With the cell shortage that has crippled availability of the Tesla Powerwall 2 in Australia, is it worth waiting for the Powerwall 3 instead? There hasn’t been any announcement yet so it really depends on your personal situation. 

The Tesla Gigafactory in Buffalo, New York is in working on speeding up production of the Solar Roof. They hope to produce 1 GW of solar products at the site annually beginning in 2019, and Tesla has said that it could even reach 2 GW/year down the track. The Gigafactory produces standard solar panels, along with the Solar Roof.

So if you have a bit of patience and are happy to wait until 2019, it’s fine to wait. Solar batteries still have a bit of a ways to go before they are a no-brainer for people to install, let alone the solar roof. But in the meantime, there are certainly solar roof alternatives like the Tractile solar roof tile or the Sonnen/Bristile partnership which they’ve called ‘Solartile‘. Have you got any questions or any experience with any of these solar shingles? Please let us know in the comments. 

Where is the Tesla Solar Roof?

Tesla in Australia - Solar Roof via @Toblerhaus on Twitter
Tesla in Australia – Tesla Solar Roof 2018 Installation (California) (source: @Toblerhaus on Twitter)

We’ve written about the Tesla Solar Roof before – and we’ve also written about its place in the Australian ecosystem, given that they’re rare as hen’s teeth in America, let alone over here. According to PV Magazine USA, it’s probable that the Tesla Solar Roof will not help their bottom line (Energy Generation and Division Revenues) until halfway through 2019 at the earliest. The reasons for this are for safety and the time lag it’s taking to get all their ducks in a row.
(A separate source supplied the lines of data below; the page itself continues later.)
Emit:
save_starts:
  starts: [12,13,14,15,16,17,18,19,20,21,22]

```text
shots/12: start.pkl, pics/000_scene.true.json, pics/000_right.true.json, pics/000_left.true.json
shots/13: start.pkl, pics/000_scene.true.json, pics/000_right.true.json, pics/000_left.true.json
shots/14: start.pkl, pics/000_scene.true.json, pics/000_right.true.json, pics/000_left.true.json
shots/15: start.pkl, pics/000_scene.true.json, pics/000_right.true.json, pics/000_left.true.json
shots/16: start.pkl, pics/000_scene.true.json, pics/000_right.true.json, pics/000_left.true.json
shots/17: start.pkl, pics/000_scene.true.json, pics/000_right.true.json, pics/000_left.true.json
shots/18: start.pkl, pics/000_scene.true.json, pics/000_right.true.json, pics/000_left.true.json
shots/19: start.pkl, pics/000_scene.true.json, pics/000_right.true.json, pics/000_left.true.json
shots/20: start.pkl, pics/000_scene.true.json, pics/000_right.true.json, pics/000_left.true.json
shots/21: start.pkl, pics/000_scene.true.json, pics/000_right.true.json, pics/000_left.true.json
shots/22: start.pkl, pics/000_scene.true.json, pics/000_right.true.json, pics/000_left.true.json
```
Tesla CEO Elon Musk clarified:

“It takes a while to confirm that the Solar Roof is going to last for 30 years and all the details work out, and we’re working with first responders to make sure it’s safe in the event of a fire and that kind of thing. So it’s quite a long validation program for a roof which has got to last for 30, 40, 50 years, but we also expect to ramp that up next year at our Gigafactory 2 in Buffalo. That’s going to be super exciting.”

According to Musk ‘several hundred’ Solar Roofs have been deployed, are being installed or scheduled for install, and international expansion (i.e. Australia!) is slowly rolling out.